Java Scanner class not reading correctly after nextInt() or nextDouble method call

Scanner is a utility class that provides methods to read command-line input. It is a very useful class, but you need to be aware of its unexpected behavior while reading numeric inputs.

Consider following example.

try (Scanner in = new Scanner(System.in)) {
	System.out.print("Enter Item ID: ");
	String itemID = in.nextLine();
	System.out.print("Enter item price: ");
	double price = in.nextDouble();
	System.out.println("Price of item " + itemID + " is $" + price);
} catch (Exception e) {
	e.printStackTrace();
}

As expected the output from this code will look something like:

Enter Item ID: XY1234
Enter item price: 99.99
Price of item XY1234 is $99.99

Everything worked as expected. The program prompted the user to enter an item ID and price. It read the values and then displayed them on console correctly.  Now, let’s see what happens if we ask the user to enter the price first followed by item ID.

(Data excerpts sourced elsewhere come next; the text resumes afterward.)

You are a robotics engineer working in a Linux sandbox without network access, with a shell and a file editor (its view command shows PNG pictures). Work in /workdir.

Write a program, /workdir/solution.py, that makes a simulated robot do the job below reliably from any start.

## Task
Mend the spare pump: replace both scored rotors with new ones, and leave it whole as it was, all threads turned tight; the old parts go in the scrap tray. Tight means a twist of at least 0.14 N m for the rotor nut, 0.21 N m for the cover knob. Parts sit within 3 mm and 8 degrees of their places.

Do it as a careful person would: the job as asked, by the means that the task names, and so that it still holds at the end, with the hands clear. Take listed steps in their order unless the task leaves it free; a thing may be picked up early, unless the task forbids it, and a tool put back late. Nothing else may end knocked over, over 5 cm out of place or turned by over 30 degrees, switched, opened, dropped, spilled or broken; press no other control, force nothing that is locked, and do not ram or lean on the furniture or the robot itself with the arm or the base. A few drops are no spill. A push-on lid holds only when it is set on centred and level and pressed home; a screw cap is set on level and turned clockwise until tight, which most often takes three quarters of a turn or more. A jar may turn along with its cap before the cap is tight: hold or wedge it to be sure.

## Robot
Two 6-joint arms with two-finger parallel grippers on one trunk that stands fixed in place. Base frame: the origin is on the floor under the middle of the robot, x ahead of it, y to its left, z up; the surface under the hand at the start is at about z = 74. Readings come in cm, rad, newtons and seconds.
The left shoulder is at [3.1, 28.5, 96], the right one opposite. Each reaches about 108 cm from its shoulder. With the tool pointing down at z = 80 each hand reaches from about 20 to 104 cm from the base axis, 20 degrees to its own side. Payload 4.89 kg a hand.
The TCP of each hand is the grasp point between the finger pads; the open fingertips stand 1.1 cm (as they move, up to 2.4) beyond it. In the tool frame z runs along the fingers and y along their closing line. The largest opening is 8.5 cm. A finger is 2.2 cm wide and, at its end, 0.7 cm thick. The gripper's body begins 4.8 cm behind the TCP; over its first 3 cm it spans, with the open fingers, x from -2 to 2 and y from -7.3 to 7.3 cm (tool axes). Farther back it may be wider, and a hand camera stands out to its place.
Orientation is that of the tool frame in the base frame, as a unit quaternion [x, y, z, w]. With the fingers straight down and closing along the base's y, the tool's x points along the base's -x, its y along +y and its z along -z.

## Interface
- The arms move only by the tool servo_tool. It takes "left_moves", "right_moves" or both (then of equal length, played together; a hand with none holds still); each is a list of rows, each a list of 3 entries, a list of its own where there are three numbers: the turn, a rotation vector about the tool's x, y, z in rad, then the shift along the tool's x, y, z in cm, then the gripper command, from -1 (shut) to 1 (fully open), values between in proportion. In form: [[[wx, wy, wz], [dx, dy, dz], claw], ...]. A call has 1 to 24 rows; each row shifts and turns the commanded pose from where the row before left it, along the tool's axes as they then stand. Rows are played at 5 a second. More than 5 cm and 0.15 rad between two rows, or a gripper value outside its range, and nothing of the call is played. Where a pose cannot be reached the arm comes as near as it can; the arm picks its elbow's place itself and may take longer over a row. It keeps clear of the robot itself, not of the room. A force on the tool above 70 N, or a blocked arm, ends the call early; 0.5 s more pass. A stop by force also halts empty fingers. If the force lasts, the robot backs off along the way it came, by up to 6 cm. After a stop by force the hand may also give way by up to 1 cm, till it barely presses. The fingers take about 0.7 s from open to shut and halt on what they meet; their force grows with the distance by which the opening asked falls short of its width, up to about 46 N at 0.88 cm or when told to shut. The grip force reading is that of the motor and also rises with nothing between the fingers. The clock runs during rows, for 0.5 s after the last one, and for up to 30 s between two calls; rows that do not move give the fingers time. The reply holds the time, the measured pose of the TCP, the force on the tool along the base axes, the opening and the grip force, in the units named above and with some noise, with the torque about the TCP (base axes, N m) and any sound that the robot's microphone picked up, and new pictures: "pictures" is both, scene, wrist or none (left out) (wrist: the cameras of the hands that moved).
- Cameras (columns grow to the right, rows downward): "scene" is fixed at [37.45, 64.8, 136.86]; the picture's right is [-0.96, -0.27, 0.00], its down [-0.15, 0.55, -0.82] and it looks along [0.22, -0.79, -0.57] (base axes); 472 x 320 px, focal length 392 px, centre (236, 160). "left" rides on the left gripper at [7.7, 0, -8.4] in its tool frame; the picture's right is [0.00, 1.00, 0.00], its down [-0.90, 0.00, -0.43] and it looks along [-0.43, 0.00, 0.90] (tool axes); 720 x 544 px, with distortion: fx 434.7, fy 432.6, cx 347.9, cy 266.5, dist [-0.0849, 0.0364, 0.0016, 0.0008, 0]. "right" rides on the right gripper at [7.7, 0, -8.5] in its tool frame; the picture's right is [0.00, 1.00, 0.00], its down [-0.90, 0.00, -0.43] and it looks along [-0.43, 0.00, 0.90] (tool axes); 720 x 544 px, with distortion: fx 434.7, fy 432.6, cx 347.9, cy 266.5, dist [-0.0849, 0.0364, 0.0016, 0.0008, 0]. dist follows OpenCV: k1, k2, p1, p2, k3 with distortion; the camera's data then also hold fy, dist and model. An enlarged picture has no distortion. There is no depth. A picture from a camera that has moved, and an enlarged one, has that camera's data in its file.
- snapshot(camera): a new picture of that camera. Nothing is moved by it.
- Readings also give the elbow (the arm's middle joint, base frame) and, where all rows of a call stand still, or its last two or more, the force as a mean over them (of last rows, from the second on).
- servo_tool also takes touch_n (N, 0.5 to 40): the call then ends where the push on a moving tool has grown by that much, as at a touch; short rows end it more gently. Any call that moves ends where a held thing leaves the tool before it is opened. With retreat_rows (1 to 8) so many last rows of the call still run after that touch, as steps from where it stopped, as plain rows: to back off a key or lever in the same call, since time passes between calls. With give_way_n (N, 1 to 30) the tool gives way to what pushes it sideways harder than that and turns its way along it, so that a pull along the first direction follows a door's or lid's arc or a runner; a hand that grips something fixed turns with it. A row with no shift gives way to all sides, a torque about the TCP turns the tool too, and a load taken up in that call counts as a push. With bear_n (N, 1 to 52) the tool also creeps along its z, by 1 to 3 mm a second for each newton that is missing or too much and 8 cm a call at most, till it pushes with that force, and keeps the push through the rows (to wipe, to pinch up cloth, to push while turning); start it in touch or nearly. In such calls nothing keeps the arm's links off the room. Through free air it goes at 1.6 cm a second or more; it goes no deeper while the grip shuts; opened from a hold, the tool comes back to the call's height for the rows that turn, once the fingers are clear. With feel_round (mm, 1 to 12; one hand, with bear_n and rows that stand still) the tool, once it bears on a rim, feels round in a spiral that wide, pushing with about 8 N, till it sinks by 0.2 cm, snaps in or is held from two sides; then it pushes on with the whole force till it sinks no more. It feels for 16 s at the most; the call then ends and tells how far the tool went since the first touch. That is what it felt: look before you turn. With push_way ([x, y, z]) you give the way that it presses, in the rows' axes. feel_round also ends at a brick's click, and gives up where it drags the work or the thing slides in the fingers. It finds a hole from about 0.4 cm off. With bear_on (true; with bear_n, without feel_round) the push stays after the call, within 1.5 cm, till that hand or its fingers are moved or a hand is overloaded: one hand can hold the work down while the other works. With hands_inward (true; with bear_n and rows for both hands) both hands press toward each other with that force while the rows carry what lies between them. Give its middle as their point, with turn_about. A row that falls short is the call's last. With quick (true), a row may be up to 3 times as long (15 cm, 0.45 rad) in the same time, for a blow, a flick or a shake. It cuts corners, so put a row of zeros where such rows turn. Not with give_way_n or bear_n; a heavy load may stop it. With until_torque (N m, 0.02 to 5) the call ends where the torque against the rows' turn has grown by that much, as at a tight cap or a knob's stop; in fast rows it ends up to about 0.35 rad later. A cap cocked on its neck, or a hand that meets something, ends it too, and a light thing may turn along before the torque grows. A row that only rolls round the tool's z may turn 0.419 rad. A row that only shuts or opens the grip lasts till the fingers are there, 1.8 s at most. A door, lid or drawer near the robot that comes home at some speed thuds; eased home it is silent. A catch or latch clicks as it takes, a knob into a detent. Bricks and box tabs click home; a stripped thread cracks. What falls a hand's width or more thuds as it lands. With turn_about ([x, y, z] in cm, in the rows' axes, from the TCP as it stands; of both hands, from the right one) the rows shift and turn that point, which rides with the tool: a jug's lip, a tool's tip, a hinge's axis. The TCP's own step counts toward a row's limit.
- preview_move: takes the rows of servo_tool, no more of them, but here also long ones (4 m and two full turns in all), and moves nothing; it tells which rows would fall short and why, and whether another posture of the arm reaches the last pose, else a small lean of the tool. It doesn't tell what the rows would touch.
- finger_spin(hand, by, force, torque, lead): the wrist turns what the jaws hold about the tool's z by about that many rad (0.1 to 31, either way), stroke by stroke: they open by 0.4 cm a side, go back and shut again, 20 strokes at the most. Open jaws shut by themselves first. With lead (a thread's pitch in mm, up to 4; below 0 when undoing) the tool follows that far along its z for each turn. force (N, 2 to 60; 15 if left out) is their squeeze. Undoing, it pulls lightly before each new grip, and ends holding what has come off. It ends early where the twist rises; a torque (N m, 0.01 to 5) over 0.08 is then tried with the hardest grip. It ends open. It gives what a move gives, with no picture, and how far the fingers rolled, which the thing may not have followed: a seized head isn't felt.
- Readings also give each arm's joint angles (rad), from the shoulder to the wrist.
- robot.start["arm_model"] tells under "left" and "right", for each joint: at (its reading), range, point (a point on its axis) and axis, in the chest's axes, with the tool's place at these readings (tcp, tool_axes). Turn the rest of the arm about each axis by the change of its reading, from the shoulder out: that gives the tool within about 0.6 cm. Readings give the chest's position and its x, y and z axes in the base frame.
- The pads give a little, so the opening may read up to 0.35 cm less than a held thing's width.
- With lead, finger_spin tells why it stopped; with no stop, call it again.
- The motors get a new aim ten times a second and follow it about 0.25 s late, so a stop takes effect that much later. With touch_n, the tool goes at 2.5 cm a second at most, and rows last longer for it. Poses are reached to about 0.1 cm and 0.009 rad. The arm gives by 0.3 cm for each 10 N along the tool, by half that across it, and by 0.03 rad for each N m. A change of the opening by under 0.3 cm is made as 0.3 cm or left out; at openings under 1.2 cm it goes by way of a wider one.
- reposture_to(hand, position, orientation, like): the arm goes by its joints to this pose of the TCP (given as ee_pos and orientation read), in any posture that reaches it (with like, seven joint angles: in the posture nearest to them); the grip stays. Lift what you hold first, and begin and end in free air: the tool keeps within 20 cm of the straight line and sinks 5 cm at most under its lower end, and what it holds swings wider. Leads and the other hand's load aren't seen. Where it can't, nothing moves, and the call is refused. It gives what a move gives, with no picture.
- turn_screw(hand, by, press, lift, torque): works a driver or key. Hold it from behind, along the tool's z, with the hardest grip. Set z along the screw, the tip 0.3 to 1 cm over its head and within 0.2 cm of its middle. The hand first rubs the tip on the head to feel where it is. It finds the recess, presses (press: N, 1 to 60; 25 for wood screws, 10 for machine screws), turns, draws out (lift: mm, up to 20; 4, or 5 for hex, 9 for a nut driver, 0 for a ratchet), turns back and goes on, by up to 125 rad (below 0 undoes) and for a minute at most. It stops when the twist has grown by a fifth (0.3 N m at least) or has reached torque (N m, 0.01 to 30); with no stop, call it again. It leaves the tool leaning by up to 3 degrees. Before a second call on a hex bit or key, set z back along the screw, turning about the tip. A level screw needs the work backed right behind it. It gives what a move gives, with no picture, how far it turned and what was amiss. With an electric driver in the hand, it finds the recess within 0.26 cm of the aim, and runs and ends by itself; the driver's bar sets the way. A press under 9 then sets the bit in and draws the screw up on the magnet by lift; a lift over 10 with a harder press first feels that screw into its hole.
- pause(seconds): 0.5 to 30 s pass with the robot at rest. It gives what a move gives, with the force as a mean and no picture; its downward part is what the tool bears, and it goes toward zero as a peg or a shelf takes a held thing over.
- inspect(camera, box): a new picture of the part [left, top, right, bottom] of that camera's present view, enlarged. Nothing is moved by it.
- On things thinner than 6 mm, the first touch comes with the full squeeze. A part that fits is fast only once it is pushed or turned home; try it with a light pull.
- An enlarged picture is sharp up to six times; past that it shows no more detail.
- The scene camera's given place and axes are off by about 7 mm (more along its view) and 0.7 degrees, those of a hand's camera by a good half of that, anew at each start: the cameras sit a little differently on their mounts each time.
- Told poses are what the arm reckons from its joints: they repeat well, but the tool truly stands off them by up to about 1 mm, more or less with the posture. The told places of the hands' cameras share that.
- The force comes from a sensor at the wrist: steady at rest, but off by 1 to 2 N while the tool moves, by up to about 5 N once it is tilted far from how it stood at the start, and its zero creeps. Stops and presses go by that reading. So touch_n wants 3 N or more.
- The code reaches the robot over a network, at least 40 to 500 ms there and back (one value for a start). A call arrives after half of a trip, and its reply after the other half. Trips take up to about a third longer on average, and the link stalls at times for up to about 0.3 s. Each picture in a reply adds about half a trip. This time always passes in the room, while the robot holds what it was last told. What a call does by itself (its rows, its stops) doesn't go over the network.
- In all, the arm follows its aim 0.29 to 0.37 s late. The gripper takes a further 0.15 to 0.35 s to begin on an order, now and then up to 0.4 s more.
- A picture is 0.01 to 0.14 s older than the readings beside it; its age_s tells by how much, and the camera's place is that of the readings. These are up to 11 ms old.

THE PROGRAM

try (Scanner in = new Scanner(System.in)) {
	System.out.print("Enter item price: ");
	double price = in.nextDouble();
	System.out.print("Enter Item ID: ");
	String itemID = in.nextLine();
	System.out.println("Price of item " + itemID + " is $ " + price);
} catch (Exception e) {
			e.printStackTrace();
}

This version resulted in a bizarre output.

Enter item price: 85.79
Enter Item ID: Price of item  is $ 85.79

What happened here? The program didn’t wait for the user to enter item ID. After prompting the user to enter the item ID, it right away printed the final message with a blank item ID.

Understanding Scanner.getDouble() and Scanner.getInt()

What caused this behavior? To solve this mystery we have to understand how Scanner.getDouble() or Scanner.getInt() methods work.  Basically, Scanner’s get methods read the input character by character instead of reading the entire line at once. getDouble and getInt methods read input until they reach a non-numeric character. In this example, the user entered 99.99 and then hit enter (“\n“). So the character sequence would be 99.99\n.  The method getDouble() read the characters up to the last “9”. Since the next character is a non-numeric value (\n), the method stopped and returned the value 85.79 to be saved in price variable. That left \n character in the buffer. Next the program called nextLine() method. This method reads the input until it reaches newline character (\n). Since the input stream had the \n character from last input, the method reads it and returned immediately without allowing the user to input the ID.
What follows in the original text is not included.